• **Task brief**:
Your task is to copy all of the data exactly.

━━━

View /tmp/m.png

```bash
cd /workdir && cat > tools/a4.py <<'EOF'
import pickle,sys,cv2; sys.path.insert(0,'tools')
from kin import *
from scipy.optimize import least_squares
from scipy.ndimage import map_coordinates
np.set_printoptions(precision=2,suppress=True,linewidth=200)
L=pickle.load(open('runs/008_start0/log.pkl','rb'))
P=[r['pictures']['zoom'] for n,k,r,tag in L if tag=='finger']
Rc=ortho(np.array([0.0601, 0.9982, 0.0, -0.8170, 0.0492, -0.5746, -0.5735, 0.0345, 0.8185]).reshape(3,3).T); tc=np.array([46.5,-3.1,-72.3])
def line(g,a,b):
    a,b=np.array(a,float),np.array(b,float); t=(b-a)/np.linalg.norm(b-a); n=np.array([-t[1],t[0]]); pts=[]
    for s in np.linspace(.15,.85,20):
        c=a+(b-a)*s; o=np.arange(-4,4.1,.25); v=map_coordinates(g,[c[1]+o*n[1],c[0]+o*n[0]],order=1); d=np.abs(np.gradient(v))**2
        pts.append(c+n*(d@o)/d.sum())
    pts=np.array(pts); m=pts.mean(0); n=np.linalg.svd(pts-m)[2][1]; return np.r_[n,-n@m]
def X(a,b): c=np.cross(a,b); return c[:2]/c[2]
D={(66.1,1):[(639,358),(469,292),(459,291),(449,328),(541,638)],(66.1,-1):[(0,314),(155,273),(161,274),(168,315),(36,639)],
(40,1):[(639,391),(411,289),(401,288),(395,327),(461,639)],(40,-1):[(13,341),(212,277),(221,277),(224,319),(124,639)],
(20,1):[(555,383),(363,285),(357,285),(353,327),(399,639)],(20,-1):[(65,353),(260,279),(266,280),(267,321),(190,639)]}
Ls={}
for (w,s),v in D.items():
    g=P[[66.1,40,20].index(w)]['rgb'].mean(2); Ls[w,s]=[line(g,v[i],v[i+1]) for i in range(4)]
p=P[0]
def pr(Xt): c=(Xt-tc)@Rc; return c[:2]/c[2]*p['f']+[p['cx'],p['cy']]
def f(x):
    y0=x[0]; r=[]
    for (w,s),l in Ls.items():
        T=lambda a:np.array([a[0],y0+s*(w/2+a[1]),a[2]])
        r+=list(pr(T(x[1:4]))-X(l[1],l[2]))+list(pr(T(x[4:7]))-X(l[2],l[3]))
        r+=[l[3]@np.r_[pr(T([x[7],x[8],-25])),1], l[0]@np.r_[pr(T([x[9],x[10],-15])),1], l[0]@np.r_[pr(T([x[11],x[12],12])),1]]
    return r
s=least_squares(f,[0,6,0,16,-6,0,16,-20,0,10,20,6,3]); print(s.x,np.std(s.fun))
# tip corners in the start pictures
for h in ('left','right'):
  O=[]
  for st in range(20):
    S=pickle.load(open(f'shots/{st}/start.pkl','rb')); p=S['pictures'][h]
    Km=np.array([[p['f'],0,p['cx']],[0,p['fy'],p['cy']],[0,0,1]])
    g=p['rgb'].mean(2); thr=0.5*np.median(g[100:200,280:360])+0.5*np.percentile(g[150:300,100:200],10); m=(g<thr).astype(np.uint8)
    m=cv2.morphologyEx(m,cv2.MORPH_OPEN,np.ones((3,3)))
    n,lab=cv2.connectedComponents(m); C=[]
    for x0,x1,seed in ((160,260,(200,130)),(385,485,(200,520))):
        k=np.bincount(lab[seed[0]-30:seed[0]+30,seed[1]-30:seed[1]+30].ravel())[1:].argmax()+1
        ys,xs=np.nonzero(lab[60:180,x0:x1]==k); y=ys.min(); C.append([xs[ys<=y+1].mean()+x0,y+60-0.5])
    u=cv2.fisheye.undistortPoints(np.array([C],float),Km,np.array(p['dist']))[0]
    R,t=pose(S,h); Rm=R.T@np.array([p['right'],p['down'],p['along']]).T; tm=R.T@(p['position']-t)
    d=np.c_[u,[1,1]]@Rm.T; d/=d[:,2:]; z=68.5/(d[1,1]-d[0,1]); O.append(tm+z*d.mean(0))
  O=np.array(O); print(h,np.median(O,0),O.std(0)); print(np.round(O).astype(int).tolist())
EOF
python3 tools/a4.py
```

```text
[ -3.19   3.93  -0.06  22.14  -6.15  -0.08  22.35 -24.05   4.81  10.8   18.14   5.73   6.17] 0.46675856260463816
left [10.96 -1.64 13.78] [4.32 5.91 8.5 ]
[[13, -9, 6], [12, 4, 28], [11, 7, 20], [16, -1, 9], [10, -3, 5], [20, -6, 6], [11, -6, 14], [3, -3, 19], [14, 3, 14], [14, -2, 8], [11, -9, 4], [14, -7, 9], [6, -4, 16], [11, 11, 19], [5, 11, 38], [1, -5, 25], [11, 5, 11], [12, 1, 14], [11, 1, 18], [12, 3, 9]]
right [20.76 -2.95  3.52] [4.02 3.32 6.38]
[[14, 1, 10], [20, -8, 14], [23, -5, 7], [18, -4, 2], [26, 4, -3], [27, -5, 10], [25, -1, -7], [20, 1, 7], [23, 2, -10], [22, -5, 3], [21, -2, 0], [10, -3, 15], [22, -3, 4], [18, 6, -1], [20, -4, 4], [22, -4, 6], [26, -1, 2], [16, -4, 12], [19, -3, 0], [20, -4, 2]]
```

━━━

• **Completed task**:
View /tmp/m.png

```bash
cd /workdir && cat > tools/a4.py <<'EOF'
import pickle,sys,cv2; sys.path.insert(0,'tools')
from kin import *
from scipy.optimize import least_squares
from scipy.ndimage import map_coordinates
np.set_printoptions(precision=2,suppress=True,linewidth=200)
L=pickle.load(open('runs/008_start0/log.pkl','rb'))
P=[r['pictures']['zoom'] for n,k,r,tag in L if tag=='finger']
Rc=ortho(np.array([0.0601, 0.9982, 0.0, -0.8170, 0.0492, -0.5746, -0.5735, 0.0345, 0.8185]).reshape(3,3).T); tc=np.array([46.5,-3.1,-72.3])
def line(g,a,b):
    a,b=np.array(a,float),np.array(b,float); t=(b-a)/np.linalg.norm(b-a); n=np.array([-t[1],t[0]]); pts=[]
    for s in np.linspace(.15,.85,20):
        c=a+(b-a)*s; o=np.arange(-4,4.1,.25); v=map_coordinates(g,[c[1]+o*n[1],c[0]+o*n[0]],order=1); d=np.abs(np.gradient(v))**2
        pts.append(c+n*(d@o)/d.sum())
    pts=np.array(pts); m=pts.mean(0); n=np.linalg.svd(pts-m)[2][1]; return np.r_[n,-n@m]
def X(a,b): c=np.cross(a,b); return c[:2]/c[2]
D={(66.1,1):[(639,358),(469,292),(459,291),(449,328),(541,638)],(66.1,-1):[(0,314),(155,273),(161,274),(168,315),(36,639)],
(40,1):[(639,391),(411,289),(401,288),(395,327),(461,639)],(40,-1):[(13,341),(212,277),(221,277),(224,319),(124,639)],
(20,1):[(555,383),(363,285),(357,285),(353,327),(399,639)],(20,-1):[(65,353),(260,279),(266,280),(267,321),(190,639)]}
Ls={}
for (w,s),v in D.items():
    g=P[[66.1,40,20].index(w)]['rgb'].mean(2); Ls[w,s]=[line(g,v[i],v[i+1]) for i in range(4)]
p=P[0]
def pr(Xt): c=(Xt-tc)@Rc; return c[:2]/c[2]*p['f']+[p['cx'],p['cy']]
def f(x):
    y0=x[0]; r=[]
    for (w,s),l in Ls.items():
        T=lambda a:np.array([a[0],y0+s*(w/2+a[1]),a[2]])
        r+=list(pr(T(x[1:4]))-X(l[1],l[2]))+list(pr(T(x[4:7]))-X(l[2],l[3]))
        r+=[l[3]@np.r_[pr(T([x[7],x[8],-25])),1], l[0]@np.r_[pr(T([x[9],x[10],-15])),1], l[0]@np.r_[pr(T([x[11],x[12],12])),1]]
    return r
s=least_squares(f,[0,6,0,16,-6,0,16,-20,0,10,20,6,3]); print(s.x,np.std(s.fun))
# tip corners in the start pictures
for h in ('left','right'):
  O=[]
  for st in range(20):
    S=pickle.load(open(f'shots/{st}/start.pkl','rb')); p=S['pictures'][h]
    Km=np.array([[p['f'],0,p['cx']],[0,p['fy'],p['cy']],[0,0,1]])
    g=p['rgb'].mean(2); thr=0.5*np.median(g[100:200,280:360])+0.5*np.percentile(g[150:300,100:200],10); m=(g<thr).astype(np.uint8)
    m=cv2.morphologyEx(m,cv2.MORPH_OPEN,np.ones((3,3)))
    n,lab=cv2.connectedComponents(m); C=[]
    for x0,x1,seed in ((160,260,(200,130)),(385,485,(200,520))):
        k=np.bincount(lab[seed[0]-30:seed[0]+30,seed[1]-30:seed[1]+30].ravel())[1:].argmax()+1
        ys,xs=np.nonzero(lab[60:180,x0:x1]==k); y=ys.min(); C.append([xs[ys<=y+1].mean()+x0,y+60-0.5])
    u=cv2.fisheye.undistortPoints(np.array([C],float),Km,np.array(p['dist']))[0]
    R,t=pose(S,h); Rm=R.T@np.array([p['right'],p['down'],p['along']]).T; tm=R.T@(p['position']-t)
    d=np.c_[u,[1,1]]@Rm.T; d/=d[:,2:]; z=68.5/(d[1,1]-d[0,1]); O.append(tm+z*d.mean(0))
  O=np.array(O); print(h,np.median(O,0),O.std(0)); print(np.round(O).astype(int).tolist())
EOF
python3 tools/a4.py
```

```text
[ -3.19   3.93  -0.06  22.14  -6.15  -0.08  22.35 -24.05   4.81  10.8   18.14   5.73   6.17] 0.46675856260463816
left [10.96 -1.64 13.78] [4.32 5.91 8.5 ]
[[13, -9, 6], [12, 4, 28], [11, 7, 20], [16, -1, 9], [10, -3, 5], [20, -6, 6], [11, -6, 14], [3, -3, 19], [14, 3, 14], [14, -2, 8], [11, -9, 4], [14, -7, 9], [6, -4, 16], [11, 11, 19], [5, 11, 38], [1, -5, 25], [11, 5, 11], [12, 1, 14], [11, 1, 18], [12, 3, 9]]
right [20.76 -2.95  3.52] [4.02 3.32 6.38]
[[14, 1, 10], [20, -8, 14], [23, -5, 7], [18, -4, 2], [26, 4, -3], [27, -5, 10], [25, -1, -7], [20, 1, 7], [23, 2, -10], [22, -5, 3], [21, -2, 0], [10, -3, 15], [22, -3, 4], [18, 6, -1], [20, -4, 4], [22, -4, 6], [26, -1, 2], [16, -4, 12], [19, -3, 0], [20, -4, 2]]
```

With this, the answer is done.